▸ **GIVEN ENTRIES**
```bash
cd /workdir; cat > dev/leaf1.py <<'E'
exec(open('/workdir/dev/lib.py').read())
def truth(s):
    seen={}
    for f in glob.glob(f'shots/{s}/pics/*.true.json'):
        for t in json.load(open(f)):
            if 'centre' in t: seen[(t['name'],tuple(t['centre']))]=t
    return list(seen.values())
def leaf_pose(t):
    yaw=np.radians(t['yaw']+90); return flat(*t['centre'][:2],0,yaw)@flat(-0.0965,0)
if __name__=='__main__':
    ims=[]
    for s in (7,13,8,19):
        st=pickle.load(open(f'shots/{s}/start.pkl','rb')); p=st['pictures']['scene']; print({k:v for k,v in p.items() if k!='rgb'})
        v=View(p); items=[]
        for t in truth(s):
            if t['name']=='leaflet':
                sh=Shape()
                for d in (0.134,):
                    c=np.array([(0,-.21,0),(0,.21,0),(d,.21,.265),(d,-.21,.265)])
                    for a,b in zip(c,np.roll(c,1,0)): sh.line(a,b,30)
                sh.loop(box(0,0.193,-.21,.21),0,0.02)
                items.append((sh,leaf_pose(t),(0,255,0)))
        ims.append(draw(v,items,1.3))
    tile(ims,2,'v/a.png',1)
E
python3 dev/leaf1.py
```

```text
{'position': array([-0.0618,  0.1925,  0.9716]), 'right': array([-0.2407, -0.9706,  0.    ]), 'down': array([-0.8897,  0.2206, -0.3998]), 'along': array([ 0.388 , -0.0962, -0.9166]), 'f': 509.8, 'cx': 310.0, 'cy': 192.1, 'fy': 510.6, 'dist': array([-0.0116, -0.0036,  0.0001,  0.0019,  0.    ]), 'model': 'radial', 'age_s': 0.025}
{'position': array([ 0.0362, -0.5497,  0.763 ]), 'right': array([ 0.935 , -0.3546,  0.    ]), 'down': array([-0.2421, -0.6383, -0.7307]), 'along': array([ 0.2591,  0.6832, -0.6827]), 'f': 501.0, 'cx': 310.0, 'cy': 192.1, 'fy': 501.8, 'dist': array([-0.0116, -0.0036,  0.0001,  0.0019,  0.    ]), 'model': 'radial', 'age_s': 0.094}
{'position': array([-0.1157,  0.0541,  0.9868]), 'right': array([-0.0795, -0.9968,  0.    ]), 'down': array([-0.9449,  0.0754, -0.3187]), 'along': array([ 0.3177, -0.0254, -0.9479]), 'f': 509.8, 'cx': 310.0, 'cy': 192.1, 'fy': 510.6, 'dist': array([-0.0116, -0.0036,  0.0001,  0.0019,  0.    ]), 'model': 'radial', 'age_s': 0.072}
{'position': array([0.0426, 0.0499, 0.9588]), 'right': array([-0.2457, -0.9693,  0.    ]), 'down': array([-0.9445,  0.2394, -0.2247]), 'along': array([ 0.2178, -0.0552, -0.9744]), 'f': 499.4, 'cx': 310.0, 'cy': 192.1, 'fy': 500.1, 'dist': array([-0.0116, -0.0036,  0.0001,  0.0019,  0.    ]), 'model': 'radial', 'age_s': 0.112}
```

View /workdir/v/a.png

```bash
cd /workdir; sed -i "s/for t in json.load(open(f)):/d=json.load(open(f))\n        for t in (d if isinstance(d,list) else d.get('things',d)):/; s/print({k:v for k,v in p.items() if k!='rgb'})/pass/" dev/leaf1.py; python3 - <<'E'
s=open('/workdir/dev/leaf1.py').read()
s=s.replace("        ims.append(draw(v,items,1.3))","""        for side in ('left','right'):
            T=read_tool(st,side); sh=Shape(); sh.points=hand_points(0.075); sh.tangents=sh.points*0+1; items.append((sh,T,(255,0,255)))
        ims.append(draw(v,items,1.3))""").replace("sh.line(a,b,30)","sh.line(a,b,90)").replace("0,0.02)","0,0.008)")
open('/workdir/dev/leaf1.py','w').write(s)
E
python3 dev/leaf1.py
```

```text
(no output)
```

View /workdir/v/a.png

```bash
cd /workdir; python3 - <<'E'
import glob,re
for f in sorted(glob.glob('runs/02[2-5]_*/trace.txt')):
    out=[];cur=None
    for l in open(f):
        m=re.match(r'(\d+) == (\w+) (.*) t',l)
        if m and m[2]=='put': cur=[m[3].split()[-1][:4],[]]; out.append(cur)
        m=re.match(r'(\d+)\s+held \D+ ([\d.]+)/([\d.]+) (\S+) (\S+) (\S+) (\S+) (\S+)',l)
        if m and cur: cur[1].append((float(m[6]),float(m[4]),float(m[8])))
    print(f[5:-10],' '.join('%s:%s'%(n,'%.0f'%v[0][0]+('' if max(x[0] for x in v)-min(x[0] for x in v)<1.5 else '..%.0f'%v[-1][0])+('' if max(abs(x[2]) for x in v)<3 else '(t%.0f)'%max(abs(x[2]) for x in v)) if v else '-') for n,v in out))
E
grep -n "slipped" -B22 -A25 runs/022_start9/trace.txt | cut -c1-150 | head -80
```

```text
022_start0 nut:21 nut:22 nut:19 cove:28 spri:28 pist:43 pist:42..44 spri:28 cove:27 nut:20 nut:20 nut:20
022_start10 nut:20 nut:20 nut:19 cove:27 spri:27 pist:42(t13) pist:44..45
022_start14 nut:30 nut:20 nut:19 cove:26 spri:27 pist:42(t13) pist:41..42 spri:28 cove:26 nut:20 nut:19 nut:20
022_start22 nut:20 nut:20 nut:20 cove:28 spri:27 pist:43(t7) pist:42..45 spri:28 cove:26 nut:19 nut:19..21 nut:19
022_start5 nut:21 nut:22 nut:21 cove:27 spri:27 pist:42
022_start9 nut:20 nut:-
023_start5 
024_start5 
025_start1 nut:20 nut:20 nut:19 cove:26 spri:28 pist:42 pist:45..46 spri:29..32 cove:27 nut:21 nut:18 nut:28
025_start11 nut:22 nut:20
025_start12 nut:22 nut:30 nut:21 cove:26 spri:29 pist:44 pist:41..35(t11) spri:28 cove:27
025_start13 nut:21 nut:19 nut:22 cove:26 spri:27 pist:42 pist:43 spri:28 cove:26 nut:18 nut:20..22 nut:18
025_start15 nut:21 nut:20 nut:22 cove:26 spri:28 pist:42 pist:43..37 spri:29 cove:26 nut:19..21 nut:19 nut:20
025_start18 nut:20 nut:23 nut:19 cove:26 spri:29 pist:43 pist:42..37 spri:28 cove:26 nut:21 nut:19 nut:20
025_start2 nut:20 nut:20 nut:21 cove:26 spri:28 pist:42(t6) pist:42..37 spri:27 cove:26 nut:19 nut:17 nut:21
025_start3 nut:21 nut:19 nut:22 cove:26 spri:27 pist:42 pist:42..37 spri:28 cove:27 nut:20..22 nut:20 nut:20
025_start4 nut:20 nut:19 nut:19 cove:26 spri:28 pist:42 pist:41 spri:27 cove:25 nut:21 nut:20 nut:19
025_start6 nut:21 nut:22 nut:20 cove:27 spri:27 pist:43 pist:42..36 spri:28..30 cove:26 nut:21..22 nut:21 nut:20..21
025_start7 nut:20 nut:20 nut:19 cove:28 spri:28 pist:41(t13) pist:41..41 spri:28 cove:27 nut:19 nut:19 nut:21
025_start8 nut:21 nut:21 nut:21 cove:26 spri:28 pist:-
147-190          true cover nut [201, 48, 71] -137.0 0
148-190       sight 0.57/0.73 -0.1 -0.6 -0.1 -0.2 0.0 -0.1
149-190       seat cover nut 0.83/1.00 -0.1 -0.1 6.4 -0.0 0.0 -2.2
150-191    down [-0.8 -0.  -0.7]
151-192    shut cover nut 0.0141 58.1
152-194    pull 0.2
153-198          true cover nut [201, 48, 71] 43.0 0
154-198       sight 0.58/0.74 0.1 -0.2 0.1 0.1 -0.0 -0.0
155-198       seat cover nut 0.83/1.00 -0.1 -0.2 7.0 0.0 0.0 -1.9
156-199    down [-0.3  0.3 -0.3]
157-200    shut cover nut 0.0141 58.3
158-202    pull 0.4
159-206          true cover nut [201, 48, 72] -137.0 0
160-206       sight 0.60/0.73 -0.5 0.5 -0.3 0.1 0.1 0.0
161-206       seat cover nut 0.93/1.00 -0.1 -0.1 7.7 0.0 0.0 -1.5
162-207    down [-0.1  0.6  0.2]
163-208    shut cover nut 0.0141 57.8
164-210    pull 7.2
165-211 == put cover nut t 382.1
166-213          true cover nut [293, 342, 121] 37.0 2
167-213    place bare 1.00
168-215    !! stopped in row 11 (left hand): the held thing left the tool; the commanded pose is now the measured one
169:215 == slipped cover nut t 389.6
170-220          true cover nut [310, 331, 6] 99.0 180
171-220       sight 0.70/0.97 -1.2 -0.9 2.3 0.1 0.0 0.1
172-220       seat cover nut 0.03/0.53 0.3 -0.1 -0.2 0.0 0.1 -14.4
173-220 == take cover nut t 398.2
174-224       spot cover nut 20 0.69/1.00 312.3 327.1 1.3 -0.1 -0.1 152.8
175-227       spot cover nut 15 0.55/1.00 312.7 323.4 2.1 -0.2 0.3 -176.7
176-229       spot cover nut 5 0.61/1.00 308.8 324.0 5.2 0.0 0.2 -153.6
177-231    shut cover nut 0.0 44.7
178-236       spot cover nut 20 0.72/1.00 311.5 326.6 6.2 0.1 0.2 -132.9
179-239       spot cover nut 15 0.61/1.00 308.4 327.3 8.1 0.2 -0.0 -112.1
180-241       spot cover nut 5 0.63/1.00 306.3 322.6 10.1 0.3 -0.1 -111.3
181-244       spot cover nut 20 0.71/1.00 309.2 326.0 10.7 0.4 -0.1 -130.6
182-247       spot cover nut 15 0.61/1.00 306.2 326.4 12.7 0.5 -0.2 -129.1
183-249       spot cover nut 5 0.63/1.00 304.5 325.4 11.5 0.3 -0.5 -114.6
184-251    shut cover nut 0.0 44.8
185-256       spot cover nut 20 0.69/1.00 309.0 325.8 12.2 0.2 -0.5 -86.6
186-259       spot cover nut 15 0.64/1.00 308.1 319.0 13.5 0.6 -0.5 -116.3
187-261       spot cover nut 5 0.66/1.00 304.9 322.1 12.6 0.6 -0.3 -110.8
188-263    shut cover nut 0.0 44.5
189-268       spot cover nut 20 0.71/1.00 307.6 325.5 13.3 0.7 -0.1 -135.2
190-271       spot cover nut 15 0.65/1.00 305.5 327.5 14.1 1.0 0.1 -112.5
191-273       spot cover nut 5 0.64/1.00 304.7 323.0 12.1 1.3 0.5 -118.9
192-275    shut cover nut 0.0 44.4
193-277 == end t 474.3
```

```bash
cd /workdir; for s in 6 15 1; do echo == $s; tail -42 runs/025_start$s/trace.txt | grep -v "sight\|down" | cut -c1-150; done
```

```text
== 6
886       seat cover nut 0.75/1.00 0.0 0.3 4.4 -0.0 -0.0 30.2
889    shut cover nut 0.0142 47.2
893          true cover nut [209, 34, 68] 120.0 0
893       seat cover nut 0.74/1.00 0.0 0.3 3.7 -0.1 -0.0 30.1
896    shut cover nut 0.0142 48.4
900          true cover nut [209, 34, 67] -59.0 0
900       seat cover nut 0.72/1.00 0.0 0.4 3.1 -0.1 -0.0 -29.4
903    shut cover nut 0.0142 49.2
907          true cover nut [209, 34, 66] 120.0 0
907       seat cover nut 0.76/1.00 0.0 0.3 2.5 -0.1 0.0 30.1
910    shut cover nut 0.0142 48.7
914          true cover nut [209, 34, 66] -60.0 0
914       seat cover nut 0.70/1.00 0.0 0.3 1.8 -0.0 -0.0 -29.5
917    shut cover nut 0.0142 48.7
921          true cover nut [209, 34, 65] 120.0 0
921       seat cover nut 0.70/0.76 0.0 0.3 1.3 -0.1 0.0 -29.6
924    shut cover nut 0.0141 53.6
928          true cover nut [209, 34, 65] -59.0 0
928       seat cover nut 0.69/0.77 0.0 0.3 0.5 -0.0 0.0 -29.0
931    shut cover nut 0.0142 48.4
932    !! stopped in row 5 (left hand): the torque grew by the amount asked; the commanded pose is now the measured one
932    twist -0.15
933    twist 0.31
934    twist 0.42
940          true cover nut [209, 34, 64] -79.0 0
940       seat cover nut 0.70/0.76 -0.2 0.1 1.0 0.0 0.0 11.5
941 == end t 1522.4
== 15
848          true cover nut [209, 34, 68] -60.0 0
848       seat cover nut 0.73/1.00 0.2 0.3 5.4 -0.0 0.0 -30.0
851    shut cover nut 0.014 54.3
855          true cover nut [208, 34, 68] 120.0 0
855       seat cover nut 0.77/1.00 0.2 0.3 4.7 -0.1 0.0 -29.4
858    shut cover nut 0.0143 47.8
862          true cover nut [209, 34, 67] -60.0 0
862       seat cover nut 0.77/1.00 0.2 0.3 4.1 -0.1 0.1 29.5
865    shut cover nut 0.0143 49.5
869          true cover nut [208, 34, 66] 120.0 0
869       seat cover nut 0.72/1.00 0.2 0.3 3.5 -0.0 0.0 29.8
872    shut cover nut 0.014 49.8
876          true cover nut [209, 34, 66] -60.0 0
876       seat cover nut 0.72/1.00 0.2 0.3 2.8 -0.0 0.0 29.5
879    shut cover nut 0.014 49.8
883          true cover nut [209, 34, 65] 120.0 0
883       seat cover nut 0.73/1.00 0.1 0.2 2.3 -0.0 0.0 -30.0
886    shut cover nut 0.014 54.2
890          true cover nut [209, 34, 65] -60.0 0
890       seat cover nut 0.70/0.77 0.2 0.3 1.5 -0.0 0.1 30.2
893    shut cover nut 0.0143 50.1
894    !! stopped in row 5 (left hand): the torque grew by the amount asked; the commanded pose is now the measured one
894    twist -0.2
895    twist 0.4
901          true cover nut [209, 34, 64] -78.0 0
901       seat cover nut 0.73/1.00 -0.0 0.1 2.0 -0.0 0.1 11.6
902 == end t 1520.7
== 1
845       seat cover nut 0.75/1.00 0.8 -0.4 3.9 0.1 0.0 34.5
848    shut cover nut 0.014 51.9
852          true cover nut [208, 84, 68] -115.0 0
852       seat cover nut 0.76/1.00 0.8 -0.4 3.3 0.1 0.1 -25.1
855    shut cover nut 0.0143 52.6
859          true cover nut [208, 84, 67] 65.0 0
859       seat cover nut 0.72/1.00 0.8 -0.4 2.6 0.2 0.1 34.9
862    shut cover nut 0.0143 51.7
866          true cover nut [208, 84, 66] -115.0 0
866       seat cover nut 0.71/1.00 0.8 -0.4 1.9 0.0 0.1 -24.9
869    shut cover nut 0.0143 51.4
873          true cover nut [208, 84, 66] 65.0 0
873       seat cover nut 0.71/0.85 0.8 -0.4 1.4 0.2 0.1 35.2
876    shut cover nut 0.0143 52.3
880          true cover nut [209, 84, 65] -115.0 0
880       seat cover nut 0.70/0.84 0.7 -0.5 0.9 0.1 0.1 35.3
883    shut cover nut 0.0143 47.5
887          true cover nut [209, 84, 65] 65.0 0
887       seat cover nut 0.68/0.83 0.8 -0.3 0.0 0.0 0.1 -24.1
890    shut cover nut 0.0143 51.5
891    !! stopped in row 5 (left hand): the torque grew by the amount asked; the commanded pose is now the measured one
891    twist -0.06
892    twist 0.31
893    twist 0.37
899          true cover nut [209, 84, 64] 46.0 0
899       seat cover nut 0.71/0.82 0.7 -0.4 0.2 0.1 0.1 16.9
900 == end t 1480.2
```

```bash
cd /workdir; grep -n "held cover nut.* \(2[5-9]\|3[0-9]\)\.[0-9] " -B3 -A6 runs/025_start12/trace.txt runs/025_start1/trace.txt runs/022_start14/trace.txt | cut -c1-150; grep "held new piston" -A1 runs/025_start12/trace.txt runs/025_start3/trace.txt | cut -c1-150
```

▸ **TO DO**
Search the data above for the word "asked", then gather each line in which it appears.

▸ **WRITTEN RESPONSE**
932    !! stopped in row 5 (left hand): the torque grew by the amount asked; the commanded pose is now the measured one
894    !! stopped in row 5 (left hand): the torque grew by the amount asked; the commanded pose is now the measured one
891    !! stopped in row 5 (left hand): the torque grew by the amount asked; the commanded pose is now the measured one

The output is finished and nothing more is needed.